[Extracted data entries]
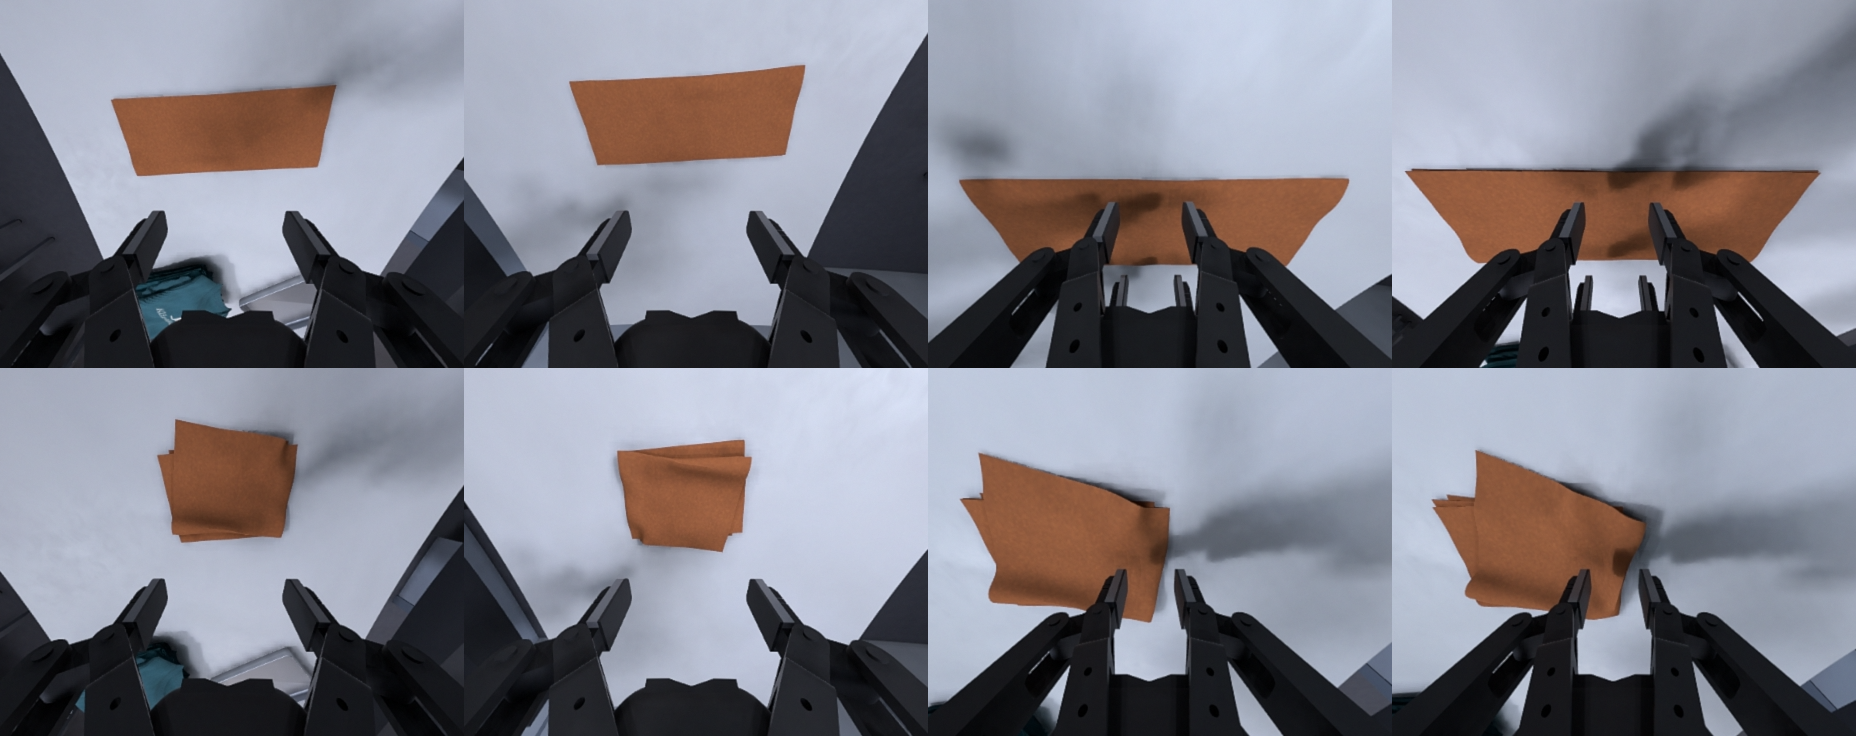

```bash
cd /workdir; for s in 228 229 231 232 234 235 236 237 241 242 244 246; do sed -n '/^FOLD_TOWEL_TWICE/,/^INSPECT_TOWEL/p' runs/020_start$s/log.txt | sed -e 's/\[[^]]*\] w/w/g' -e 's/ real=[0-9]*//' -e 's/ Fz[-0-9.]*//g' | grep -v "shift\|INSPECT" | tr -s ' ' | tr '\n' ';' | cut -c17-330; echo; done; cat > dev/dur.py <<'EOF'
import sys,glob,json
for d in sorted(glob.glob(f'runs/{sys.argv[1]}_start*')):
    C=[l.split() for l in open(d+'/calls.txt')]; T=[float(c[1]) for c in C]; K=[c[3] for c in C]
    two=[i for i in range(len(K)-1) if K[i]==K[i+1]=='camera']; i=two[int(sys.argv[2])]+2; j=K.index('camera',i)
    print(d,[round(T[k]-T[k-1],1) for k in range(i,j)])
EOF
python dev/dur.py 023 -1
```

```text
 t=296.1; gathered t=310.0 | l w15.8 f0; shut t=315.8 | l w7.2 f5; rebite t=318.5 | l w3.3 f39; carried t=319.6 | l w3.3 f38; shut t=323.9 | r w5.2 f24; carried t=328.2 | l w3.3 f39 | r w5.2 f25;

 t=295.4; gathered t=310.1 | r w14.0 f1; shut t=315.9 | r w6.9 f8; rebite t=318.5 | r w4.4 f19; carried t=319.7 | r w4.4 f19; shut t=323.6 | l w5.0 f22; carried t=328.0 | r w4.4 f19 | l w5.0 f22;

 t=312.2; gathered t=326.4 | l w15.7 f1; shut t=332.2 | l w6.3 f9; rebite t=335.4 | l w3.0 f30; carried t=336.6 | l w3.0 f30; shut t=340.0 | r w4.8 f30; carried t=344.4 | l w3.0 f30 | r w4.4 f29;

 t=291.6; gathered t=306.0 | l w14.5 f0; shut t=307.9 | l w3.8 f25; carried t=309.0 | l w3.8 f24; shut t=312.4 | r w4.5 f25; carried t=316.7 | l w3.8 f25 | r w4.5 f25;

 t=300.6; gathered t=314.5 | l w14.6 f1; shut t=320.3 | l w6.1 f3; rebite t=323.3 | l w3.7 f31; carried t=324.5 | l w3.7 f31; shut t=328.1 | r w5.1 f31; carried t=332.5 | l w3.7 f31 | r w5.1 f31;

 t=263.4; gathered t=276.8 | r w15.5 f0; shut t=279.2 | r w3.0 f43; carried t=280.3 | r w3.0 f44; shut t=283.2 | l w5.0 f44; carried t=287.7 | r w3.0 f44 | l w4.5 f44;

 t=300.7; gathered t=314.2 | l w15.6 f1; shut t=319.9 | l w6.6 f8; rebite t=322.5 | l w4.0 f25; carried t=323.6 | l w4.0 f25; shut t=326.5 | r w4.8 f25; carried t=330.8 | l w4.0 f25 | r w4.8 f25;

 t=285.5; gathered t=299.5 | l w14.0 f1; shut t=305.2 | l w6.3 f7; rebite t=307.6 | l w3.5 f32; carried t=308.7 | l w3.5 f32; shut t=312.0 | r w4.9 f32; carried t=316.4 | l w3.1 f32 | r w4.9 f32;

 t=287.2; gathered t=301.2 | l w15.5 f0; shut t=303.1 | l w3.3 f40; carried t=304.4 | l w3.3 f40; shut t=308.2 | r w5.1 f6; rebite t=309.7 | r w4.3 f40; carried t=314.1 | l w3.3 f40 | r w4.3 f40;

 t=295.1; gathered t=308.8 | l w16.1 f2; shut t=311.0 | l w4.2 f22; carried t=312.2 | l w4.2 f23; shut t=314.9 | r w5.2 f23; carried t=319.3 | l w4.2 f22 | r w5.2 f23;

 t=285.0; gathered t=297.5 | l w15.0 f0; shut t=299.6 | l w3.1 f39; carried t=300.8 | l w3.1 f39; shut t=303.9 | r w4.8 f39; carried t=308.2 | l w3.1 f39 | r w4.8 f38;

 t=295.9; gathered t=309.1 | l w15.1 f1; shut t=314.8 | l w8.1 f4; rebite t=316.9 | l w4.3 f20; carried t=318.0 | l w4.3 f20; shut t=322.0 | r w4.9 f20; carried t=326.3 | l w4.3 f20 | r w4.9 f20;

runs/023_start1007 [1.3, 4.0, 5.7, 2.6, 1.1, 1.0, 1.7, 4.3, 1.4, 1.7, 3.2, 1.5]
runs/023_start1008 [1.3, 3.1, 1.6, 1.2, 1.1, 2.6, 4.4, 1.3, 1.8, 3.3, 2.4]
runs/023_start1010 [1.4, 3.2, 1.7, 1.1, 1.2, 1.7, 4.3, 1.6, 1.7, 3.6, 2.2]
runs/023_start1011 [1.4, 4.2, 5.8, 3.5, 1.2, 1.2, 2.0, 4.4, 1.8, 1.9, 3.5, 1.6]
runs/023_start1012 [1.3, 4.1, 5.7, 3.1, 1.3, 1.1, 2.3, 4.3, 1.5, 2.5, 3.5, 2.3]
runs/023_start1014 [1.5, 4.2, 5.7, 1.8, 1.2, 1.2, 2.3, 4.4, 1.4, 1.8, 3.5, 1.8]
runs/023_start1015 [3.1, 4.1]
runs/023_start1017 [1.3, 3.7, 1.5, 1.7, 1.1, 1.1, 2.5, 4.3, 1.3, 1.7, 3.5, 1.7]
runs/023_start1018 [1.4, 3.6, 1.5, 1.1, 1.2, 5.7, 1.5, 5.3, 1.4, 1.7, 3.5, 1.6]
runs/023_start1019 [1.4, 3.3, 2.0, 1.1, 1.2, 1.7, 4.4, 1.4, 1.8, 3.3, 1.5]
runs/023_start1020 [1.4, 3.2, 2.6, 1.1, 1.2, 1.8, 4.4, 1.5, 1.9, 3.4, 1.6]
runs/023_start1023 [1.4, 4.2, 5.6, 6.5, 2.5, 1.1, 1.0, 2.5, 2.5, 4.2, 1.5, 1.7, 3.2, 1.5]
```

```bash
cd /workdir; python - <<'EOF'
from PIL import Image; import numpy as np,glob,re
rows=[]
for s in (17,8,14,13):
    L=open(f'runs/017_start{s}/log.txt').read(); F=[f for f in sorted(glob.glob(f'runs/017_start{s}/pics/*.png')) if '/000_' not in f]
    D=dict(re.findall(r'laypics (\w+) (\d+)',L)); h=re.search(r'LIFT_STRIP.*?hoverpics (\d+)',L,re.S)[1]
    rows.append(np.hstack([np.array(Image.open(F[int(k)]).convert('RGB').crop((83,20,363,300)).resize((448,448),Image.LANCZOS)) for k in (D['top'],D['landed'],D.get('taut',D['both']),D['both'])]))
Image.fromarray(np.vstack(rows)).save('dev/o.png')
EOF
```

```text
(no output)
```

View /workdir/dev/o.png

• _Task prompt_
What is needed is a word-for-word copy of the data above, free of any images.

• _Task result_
```bash
cd /workdir; for s in 228 229 231 232 234 235 236 237 241 242 244 246; do sed -n '/^FOLD_TOWEL_TWICE/,/^INSPECT_TOWEL/p' runs/020_start$s/log.txt | sed -e 's/\[[^]]*\] w/w/g' -e 's/ real=[0-9]*//' -e 's/ Fz[-0-9.]*//g' | grep -v "shift\|INSPECT" | tr -s ' ' | tr '\n' ';' | cut -c17-330; echo; done; cat > dev/dur.py <<'EOF'
import sys,glob,json
for d in sorted(glob.glob(f'runs/{sys.argv[1]}_start*')):
    C=[l.split() for l in open(d+'/calls.txt')]; T=[float(c[1]) for c in C]; K=[c[3] for c in C]
    two=[i for i in range(len(K)-1) if K[i]==K[i+1]=='camera']; i=two[int(sys.argv[2])]+2; j=K.index('camera',i)
    print(d,[round(T[k]-T[k-1],1) for k in range(i,j)])
EOF
python dev/dur.py 023 -1
```

```text
 t=296.1; gathered t=310.0 | l w15.8 f0; shut t=315.8 | l w7.2 f5; rebite t=318.5 | l w3.3 f39; carried t=319.6 | l w3.3 f38; shut t=323.9 | r w5.2 f24; carried t=328.2 | l w3.3 f39 | r w5.2 f25;

 t=295.4; gathered t=310.1 | r w14.0 f1; shut t=315.9 | r w6.9 f8; rebite t=318.5 | r w4.4 f19; carried t=319.7 | r w4.4 f19; shut t=323.6 | l w5.0 f22; carried t=328.0 | r w4.4 f19 | l w5.0 f22;

 t=312.2; gathered t=326.4 | l w15.7 f1; shut t=332.2 | l w6.3 f9; rebite t=335.4 | l w3.0 f30; carried t=336.6 | l w3.0 f30; shut t=340.0 | r w4.8 f30; carried t=344.4 | l w3.0 f30 | r w4.4 f29;

 t=291.6; gathered t=306.0 | l w14.5 f0; shut t=307.9 | l w3.8 f25; carried t=309.0 | l w3.8 f24; shut t=312.4 | r w4.5 f25; carried t=316.7 | l w3.8 f25 | r w4.5 f25;

 t=300.6; gathered t=314.5 | l w14.6 f1; shut t=320.3 | l w6.1 f3; rebite t=323.3 | l w3.7 f31; carried t=324.5 | l w3.7 f31; shut t=328.1 | r w5.1 f31; carried t=332.5 | l w3.7 f31 | r w5.1 f31;

 t=263.4; gathered t=276.8 | r w15.5 f0; shut t=279.2 | r w3.0 f43; carried t=280.3 | r w3.0 f44; shut t=283.2 | l w5.0 f44; carried t=287.7 | r w3.0 f44 | l w4.5 f44;

 t=300.7; gathered t=314.2 | l w15.6 f1; shut t=319.9 | l w6.6 f8; rebite t=322.5 | l w4.0 f25; carried t=323.6 | l w4.0 f25; shut t=326.5 | r w4.8 f25; carried t=330.8 | l w4.0 f25 | r w4.8 f25;

 t=285.5; gathered t=299.5 | l w14.0 f1; shut t=305.2 | l w6.3 f7; rebite t=307.6 | l w3.5 f32; carried t=308.7 | l w3.5 f32; shut t=312.0 | r w4.9 f32; carried t=316.4 | l w3.1 f32 | r w4.9 f32;

 t=287.2; gathered t=301.2 | l w15.5 f0; shut t=303.1 | l w3.3 f40; carried t=304.4 | l w3.3 f40; shut t=308.2 | r w5.1 f6; rebite t=309.7 | r w4.3 f40; carried t=314.1 | l w3.3 f40 | r w4.3 f40;

 t=295.1; gathered t=308.8 | l w16.1 f2; shut t=311.0 | l w4.2 f22; carried t=312.2 | l w4.2 f23; shut t=314.9 | r w5.2 f23; carried t=319.3 | l w4.2 f22 | r w5.2 f23;

 t=285.0; gathered t=297.5 | l w15.0 f0; shut t=299.6 | l w3.1 f39; carried t=300.8 | l w3.1 f39; shut t=303.9 | r w4.8 f39; carried t=308.2 | l w3.1 f39 | r w4.8 f38;

 t=295.9; gathered t=309.1 | l w15.1 f1; shut t=314.8 | l w8.1 f4; rebite t=316.9 | l w4.3 f20; carried t=318.0 | l w4.3 f20; shut t=322.0 | r w4.9 f20; carried t=326.3 | l w4.3 f20 | r w4.9 f20;

runs/023_start1007 [1.3, 4.0, 5.7, 2.6, 1.1, 1.0, 1.7, 4.3, 1.4, 1.7, 3.2, 1.5]
runs/023_start1008 [1.3, 3.1, 1.6, 1.2, 1.1, 2.6, 4.4, 1.3, 1.8, 3.3, 2.4]
runs/023_start1010 [1.4, 3.2, 1.7, 1.1, 1.2, 1.7, 4.3, 1.6, 1.7, 3.6, 2.2]
runs/023_start1011 [1.4, 4.2, 5.8, 3.5, 1.2, 1.2, 2.0, 4.4, 1.8, 1.9, 3.5, 1.6]
runs/023_start1012 [1.3, 4.1, 5.7, 3.1, 1.3, 1.1, 2.3, 4.3, 1.5, 2.5, 3.5, 2.3]
runs/023_start1014 [1.5, 4.2, 5.7, 1.8, 1.2, 1.2, 2.3, 4.4, 1.4, 1.8, 3.5, 1.8]
runs/023_start1015 [3.1, 4.1]
runs/023_start1017 [1.3, 3.7, 1.5, 1.7, 1.1, 1.1, 2.5, 4.3, 1.3, 1.7, 3.5, 1.7]
runs/023_start1018 [1.4, 3.6, 1.5, 1.1, 1.2, 5.7, 1.5, 5.3, 1.4, 1.7, 3.5, 1.6]
runs/023_start1019 [1.4, 3.3, 2.0, 1.1, 1.2, 1.7, 4.4, 1.4, 1.8, 3.3, 1.5]
runs/023_start1020 [1.4, 3.2, 2.6, 1.1, 1.2, 1.8, 4.4, 1.5, 1.9, 3.4, 1.6]
runs/023_start1023 [1.4, 4.2, 5.6, 6.5, 2.5, 1.1, 1.0, 2.5, 2.5, 4.2, 1.5, 1.7, 3.2, 1.5]
```

```bash
cd /workdir; python - <<'EOF'
from PIL import Image; import numpy as np,glob,re
rows=[]
for s in (17,8,14,13):
    L=open(f'runs/017_start{s}/log.txt').read(); F=[f for f in sorted(glob.glob(f'runs/017_start{s}/pics/*.png')) if '/000_' not in f]
    D=dict(re.findall(r'laypics (\w+) (\d+)',L)); h=re.search(r'LIFT_STRIP.*?hoverpics (\d+)',L,re.S)[1]
    rows.append(np.hstack([np.array(Image.open(F[int(k)]).convert('RGB').crop((83,20,363,300)).resize((448,448),Image.LANCZOS)) for k in (D['top'],D['landed'],D.get('taut',D['both']),D['both'])]))
Image.fromarray(np.vstack(rows)).save('dev/o.png')
EOF
```

```text
(no output)
```

View /workdir/dev/o.png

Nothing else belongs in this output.